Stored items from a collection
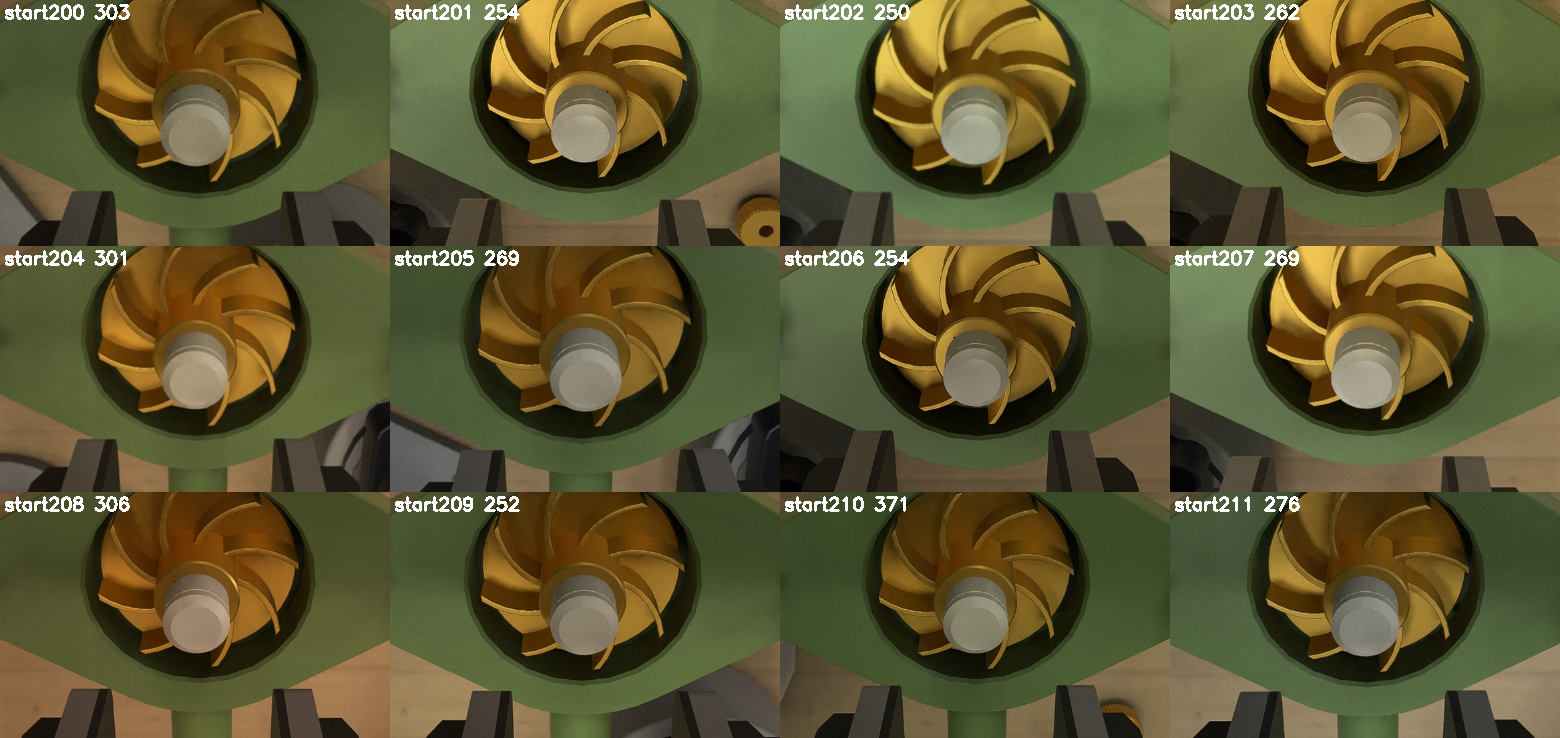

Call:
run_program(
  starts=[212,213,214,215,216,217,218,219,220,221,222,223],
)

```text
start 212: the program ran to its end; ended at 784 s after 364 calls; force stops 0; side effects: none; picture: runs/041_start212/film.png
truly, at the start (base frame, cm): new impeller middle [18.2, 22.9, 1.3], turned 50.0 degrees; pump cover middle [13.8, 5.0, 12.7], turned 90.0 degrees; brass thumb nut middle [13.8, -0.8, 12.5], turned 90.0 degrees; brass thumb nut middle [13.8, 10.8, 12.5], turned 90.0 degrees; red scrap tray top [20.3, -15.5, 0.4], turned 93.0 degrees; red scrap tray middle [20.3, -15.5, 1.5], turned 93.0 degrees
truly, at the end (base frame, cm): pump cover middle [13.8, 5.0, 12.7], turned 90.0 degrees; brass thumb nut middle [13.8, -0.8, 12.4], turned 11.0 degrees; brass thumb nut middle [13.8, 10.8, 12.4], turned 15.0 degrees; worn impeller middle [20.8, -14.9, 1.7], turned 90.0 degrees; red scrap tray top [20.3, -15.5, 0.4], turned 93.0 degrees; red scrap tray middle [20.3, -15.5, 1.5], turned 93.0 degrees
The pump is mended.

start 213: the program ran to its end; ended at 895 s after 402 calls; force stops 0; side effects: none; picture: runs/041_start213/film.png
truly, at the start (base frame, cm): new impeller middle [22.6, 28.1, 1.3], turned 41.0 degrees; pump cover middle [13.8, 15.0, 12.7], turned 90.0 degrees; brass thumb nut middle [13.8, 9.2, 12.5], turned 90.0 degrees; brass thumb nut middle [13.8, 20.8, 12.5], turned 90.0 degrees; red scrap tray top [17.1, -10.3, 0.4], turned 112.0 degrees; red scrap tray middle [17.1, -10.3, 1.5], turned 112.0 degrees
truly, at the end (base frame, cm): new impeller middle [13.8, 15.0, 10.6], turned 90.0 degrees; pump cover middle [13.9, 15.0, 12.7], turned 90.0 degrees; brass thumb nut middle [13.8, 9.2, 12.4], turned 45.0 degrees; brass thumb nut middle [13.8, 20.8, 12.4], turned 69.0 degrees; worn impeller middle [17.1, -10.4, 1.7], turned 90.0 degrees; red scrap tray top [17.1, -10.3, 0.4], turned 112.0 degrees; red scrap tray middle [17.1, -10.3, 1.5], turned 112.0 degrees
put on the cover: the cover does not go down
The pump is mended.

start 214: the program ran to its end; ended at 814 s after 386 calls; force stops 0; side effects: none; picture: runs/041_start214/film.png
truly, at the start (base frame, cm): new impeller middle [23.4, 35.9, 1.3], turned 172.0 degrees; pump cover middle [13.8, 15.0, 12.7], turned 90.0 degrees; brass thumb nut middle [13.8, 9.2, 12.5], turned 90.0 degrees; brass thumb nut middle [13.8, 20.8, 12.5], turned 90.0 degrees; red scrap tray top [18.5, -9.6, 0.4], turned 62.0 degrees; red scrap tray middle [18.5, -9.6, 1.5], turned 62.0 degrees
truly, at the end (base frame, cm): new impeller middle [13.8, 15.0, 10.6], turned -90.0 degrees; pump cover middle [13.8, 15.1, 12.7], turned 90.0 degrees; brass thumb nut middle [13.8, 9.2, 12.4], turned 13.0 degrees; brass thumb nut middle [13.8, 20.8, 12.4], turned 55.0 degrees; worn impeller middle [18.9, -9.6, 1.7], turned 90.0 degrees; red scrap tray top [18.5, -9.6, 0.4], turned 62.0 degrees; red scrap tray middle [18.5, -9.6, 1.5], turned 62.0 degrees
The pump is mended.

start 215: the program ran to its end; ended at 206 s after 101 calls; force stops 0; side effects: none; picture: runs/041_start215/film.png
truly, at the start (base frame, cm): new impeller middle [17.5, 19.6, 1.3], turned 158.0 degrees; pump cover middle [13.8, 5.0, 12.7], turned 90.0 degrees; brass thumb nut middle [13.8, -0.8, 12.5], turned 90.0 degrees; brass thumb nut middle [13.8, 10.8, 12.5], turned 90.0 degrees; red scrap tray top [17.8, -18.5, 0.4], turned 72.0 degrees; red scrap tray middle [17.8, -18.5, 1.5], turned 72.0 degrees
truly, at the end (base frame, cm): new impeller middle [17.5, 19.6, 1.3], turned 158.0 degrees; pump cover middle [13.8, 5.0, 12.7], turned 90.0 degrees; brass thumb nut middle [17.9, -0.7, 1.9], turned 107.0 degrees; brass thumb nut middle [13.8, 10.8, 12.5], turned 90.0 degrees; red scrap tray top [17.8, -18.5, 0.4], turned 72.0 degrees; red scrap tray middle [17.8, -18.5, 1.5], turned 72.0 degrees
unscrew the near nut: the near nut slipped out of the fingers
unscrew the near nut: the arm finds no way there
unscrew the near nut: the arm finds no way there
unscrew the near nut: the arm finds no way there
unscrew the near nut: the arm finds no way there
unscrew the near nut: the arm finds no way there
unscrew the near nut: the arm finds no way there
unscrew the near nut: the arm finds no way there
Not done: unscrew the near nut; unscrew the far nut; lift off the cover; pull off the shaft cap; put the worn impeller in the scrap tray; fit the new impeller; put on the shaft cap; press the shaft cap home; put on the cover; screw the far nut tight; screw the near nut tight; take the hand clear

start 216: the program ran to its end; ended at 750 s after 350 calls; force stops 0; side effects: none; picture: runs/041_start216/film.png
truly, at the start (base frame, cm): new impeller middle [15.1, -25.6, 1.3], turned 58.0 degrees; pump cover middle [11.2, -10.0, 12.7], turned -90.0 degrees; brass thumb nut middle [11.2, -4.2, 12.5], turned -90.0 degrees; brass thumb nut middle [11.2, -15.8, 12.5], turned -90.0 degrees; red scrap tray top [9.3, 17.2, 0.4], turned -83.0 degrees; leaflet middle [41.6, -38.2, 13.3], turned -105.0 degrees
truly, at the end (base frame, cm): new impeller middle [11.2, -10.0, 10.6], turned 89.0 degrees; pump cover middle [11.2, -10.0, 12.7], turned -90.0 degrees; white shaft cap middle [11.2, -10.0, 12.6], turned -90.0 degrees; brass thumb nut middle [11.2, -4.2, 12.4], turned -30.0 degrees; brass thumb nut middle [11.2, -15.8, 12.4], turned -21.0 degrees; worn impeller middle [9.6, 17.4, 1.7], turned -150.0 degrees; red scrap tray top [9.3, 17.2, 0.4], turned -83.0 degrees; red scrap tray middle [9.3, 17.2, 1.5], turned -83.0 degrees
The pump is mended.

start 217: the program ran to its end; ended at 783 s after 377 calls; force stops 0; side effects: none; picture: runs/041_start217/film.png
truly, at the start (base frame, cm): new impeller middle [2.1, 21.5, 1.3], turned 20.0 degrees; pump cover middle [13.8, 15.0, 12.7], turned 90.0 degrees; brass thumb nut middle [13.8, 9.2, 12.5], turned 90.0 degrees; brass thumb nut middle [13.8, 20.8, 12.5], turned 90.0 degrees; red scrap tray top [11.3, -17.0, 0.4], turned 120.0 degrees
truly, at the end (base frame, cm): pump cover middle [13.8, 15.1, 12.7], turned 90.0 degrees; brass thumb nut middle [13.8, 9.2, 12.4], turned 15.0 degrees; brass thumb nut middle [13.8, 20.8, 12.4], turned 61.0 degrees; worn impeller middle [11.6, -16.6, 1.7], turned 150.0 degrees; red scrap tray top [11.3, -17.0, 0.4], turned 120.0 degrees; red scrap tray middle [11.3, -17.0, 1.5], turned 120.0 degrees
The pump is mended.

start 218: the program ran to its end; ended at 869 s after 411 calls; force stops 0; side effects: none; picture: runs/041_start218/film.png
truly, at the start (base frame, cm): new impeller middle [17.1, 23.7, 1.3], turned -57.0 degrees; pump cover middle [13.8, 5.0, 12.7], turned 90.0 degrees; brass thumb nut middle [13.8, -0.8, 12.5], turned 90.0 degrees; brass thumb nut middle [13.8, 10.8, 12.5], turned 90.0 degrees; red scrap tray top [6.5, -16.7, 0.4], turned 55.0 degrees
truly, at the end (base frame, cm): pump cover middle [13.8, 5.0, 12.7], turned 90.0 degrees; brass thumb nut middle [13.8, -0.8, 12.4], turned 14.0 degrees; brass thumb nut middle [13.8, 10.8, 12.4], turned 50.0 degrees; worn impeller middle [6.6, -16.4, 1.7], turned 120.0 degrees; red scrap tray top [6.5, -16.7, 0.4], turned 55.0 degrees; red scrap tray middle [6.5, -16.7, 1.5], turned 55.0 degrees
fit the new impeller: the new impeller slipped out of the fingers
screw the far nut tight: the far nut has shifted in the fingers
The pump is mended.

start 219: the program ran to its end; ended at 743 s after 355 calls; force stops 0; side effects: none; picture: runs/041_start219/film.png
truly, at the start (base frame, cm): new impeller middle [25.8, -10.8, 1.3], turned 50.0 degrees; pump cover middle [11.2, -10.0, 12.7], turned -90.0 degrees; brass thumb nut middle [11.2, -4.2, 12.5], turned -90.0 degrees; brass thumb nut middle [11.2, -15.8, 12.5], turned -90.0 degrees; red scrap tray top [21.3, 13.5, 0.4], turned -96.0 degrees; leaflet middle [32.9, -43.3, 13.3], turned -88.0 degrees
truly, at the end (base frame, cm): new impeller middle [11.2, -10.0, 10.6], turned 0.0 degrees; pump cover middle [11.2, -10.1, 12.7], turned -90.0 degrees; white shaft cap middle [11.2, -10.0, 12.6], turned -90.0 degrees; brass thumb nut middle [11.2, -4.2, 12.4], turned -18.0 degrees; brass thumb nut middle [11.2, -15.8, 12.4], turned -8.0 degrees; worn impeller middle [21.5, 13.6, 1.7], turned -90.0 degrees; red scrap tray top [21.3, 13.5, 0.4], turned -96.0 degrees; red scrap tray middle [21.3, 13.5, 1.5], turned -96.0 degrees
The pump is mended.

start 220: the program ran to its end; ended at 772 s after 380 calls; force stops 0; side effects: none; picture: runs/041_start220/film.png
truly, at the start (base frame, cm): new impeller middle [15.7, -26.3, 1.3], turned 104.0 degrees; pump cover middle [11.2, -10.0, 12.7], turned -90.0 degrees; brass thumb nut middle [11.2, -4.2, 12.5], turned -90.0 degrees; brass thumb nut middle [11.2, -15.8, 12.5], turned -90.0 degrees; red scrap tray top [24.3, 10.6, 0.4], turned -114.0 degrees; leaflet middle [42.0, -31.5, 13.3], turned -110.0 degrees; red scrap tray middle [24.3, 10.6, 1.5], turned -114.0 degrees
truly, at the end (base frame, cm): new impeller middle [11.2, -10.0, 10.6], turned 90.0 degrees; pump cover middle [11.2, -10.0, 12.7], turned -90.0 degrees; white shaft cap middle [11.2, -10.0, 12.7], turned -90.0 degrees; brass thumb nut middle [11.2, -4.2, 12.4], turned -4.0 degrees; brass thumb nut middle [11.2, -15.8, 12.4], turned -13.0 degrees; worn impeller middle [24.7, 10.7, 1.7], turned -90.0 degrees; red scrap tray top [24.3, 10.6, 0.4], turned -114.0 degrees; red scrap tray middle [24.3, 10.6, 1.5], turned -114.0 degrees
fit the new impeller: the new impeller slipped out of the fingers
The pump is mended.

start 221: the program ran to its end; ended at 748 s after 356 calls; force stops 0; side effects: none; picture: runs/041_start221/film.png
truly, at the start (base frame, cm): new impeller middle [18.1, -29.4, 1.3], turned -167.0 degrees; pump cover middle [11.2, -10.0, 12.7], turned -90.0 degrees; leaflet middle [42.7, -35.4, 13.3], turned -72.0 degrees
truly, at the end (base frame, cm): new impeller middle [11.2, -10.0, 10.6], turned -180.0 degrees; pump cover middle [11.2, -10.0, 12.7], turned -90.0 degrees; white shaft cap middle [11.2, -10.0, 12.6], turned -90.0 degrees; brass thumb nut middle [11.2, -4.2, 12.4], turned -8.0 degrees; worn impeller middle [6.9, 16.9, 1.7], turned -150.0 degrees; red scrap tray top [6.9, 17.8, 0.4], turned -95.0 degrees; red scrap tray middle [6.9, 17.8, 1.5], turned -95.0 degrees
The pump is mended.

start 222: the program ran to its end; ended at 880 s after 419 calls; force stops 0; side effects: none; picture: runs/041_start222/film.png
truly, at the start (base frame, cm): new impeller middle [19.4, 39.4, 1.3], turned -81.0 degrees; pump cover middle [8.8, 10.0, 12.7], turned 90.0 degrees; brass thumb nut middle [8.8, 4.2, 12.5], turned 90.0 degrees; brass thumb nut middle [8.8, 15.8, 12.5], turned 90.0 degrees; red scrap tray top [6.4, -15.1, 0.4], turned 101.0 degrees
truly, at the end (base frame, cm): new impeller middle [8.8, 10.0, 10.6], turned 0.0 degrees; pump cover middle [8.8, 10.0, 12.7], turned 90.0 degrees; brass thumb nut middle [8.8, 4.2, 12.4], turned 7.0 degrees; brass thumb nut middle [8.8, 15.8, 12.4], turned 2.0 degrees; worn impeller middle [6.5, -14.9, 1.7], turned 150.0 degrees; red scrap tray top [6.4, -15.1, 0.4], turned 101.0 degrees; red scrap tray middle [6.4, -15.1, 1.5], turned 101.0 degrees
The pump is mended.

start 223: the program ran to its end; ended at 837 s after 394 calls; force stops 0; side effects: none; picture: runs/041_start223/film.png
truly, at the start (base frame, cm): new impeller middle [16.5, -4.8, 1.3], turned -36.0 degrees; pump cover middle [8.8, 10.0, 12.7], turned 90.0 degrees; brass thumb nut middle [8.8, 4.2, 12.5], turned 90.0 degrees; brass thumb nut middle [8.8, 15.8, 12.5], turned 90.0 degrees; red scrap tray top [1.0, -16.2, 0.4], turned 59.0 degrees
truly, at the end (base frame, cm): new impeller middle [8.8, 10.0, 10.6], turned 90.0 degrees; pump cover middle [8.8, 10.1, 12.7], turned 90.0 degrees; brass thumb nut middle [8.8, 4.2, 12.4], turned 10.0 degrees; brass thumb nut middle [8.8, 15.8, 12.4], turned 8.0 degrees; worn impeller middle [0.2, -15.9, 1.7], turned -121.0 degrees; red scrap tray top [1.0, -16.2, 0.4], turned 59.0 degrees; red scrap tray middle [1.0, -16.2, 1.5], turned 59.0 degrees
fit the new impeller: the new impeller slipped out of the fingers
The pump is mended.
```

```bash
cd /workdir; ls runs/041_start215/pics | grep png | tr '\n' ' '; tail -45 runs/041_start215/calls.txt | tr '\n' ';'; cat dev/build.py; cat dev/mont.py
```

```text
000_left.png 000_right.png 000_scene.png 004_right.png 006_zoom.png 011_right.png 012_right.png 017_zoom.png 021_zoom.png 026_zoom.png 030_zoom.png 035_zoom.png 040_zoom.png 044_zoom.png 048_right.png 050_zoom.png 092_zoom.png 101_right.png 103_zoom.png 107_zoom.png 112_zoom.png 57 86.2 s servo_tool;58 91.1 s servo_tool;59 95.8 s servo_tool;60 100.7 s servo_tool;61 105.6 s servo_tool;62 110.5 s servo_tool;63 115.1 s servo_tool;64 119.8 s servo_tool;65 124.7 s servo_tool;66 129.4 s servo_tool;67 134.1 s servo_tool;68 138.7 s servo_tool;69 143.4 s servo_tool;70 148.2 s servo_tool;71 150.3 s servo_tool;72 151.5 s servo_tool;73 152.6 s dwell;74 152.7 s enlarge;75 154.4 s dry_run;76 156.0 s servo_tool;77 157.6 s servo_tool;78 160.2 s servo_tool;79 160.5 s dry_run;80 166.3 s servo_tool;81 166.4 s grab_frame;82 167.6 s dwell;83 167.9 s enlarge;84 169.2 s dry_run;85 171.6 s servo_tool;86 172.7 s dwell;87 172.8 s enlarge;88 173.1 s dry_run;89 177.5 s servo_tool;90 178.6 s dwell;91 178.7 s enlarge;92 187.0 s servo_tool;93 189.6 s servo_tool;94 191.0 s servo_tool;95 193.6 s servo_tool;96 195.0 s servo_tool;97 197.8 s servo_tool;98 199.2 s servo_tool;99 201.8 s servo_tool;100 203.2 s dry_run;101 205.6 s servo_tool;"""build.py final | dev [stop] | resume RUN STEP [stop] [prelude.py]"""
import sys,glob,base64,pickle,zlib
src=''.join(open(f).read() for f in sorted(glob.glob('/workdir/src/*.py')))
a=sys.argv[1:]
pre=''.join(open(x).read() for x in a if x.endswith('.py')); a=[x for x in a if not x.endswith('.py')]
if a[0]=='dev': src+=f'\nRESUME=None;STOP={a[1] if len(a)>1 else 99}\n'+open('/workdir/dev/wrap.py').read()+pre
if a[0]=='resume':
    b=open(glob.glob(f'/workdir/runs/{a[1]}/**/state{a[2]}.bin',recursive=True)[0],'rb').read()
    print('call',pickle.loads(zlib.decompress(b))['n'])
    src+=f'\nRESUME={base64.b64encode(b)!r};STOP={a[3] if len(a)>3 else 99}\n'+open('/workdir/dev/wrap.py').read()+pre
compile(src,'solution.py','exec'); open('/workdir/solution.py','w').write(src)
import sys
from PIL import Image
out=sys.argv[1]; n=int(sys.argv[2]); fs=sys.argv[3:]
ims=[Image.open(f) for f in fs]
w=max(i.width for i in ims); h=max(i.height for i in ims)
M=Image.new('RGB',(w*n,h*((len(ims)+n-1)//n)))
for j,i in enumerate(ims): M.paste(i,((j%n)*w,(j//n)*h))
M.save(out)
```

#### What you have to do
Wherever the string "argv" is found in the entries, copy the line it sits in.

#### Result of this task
a=sys.argv[1:]
out=sys.argv[1]; n=int(sys.argv[2]); fs=sys.argv[3:]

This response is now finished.